I suppose that in other “memory safe” languages this would be not be a bug. Horrible - but not a bug. Fortran defines it as a bug, and may with optimization produce code that generates a different even more horrible result. That is the outcome that would represent a “bug caused by aliasing rules”.

Surely the best outcome would be to define this as a bug, and have the compiler tell you about it. Which languages do that?

Since its not obvious (at least to me) where the aliasing is occuring in your example I assume it’s because the routine is being called something like this.

call uvinit(npde, npts, x, u, nv, u(1,1))

Unfortunately, you see this kind of thing a lot in old code. When I started my first real engineering job I was required to take some classes about running and programming on the Johnson Space Center’s Univac 1108 systems. One of the classes was on debugging and had an example where you could effectively add 1+1 and get an answer of 3.

  1. I don’t see why modern Fortran programs could not be examined using the formalism of separation logic, developed specifically for pointer manipulating programs. The challenge is that there aren’t a lot of widely available tools for using it. AFAICT, it is more general than concepts from Rust (ie. the borrow checker) in that it can deal with data structures such as circularly linked lists. Such structures are either used in unsafe segments, or more complicated alternatives are used.
  1. The Rust conception of “memory safety” excludes prevention of memory leaks; programs that leak memory are still considered “safe.” This substantially limits the attractiveness of Rust from a correctness POV in my opinion.
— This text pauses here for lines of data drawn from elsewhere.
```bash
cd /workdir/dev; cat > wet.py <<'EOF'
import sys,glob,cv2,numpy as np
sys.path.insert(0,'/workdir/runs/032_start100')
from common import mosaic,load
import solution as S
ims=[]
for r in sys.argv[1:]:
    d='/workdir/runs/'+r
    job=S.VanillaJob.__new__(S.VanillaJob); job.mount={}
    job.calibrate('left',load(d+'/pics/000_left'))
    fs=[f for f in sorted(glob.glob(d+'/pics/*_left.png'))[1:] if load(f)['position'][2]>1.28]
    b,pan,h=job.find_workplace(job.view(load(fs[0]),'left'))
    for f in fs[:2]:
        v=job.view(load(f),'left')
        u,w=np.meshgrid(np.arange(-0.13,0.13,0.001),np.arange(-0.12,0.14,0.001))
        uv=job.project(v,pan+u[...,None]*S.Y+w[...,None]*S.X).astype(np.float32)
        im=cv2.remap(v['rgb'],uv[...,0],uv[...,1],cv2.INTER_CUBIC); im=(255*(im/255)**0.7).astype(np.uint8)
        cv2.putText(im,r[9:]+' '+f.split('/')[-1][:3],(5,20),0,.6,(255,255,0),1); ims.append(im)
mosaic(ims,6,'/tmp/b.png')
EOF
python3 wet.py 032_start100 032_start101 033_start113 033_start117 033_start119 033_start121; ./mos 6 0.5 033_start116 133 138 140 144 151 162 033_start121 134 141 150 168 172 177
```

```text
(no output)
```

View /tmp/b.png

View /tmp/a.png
That’s what happens, but with one more step of indirection involved,

      NVST = NPDE*NPTS + 1   ! start of ODE equations
C ...
      IV = NPDE*NPTS       ! number of ODEs from the PDE discretization 
      IF (NV.GT.0) THEN    ! if we have additional coupled ODE equations
         IV = NVST
C ...
      END IF
C ...
      CALL CSET(NPDE,NPTS,U,WK(I6),WK,WK(I2),WK(I5),NEL,NPTL,WK(I4),
     *          WK(I12),XBK,IBK,WK(I3),U(IV),NV)

If NV = 0, then U(IV) is incorrectly passed as dummy argument V, because of the buggy declaration:

       SUBROUTINE CSET(NPDE,NPTS,U,X,OMEGA,DU,XBK,NEL,NPTL,XC,CCR,XBH, 
      *                IBK,DUTEM,V,NV) 
C      .. Scalar Arguments .. 
       INTEGER         IBK, NEL, NPDE, NPTL, NPTS, NV 
C      .. Array Arguments .. 
       DOUBLE PRECISION CCR(NPTL), DU(NPTL,NPTL), DUTEM(NPTL,NPTL), 
      *                OMEGA(NPTL,NPTL), U(NPDE,NPTS), V(1), X(NPTS)   ! (!) V(NV)
C ...
C ...
       CALL UVINIT(NPDE,NPTS,X,U,NV,V) 

Finally you end up with the situation in UVINIT, that U and V accidentally alias. This is from a package published in ACM TOMS, showing that human peer-review is not good enough. With the help of bounds-checking I was able to pinpoint the problem.